Lorsqu’on se décide enfin à s’en libérer, nous sommes préprogrammés pour avoir l’impression d’avoir trahi notre contrat sacré avec Dieu. C’est là l’une des plus grandes réussites de la religion : convaincre les “fidèles” que questionner les enseignements de l’église équivaut à questionner Dieu, et les culpabiliser lorsqu’ils osent quand même le faire. Des mots comme « hérésie » et « blasphème », associés à des peurs irrationnelles de damnation, sont subtilement implantés dans nos esprits dès l’enfance, nous conditionnant à réprimer notre curiosité et à étouffer nos questions, par crainte qu’elles ne soient perçues comme une rébellion ou une transgression spirituelle.

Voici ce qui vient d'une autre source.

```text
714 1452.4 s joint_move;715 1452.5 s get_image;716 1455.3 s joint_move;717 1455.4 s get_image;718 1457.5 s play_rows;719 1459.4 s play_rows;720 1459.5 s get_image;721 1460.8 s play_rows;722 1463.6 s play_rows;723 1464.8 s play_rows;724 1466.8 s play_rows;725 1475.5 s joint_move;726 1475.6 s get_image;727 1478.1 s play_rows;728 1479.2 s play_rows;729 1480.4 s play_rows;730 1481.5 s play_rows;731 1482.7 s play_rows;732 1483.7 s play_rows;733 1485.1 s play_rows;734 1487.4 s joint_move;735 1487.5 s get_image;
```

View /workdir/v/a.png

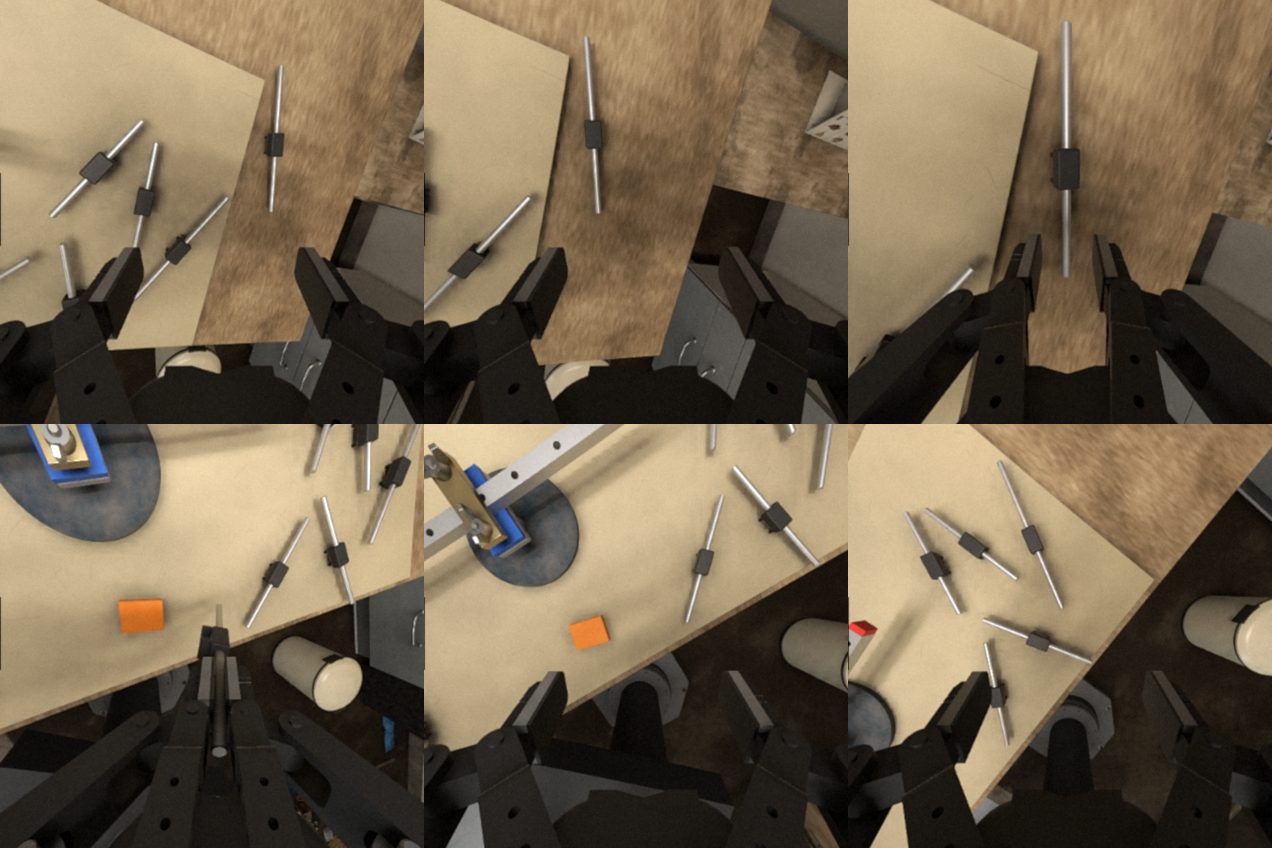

Comme beaucoup, j’ai longtemps considéré la religion comme le pivot sacré de ma vie et je craignais qu’un éloignement ne soit une erreur irrémédiable, sanctionnée par un abandon divin. Ce dilemme purement psychologique, combiné à une appréhension face aux implications morales de cette décision, rendait ma volonté de rompre ce lien encore plus difficile à concrétiser.

À cela s’ajoute l’entrelacement de la religion avec nos relations proches—famille, amis, communauté. S’éloigner de l’église signifie souvent risquer de perdre des personnes dont le lien avec la religion est plus fort que celui qu’elles entretiennent avec nous. La peur d’être rejeté, isolé ou incompris, de subir des pressions morales, ou même du chantage affectif, se combine à celle d’être damné. Tout cela peut nous retenir longtemps ou nous empêcher de rompre définitivement avec une spiritualité imposée dès la naissance.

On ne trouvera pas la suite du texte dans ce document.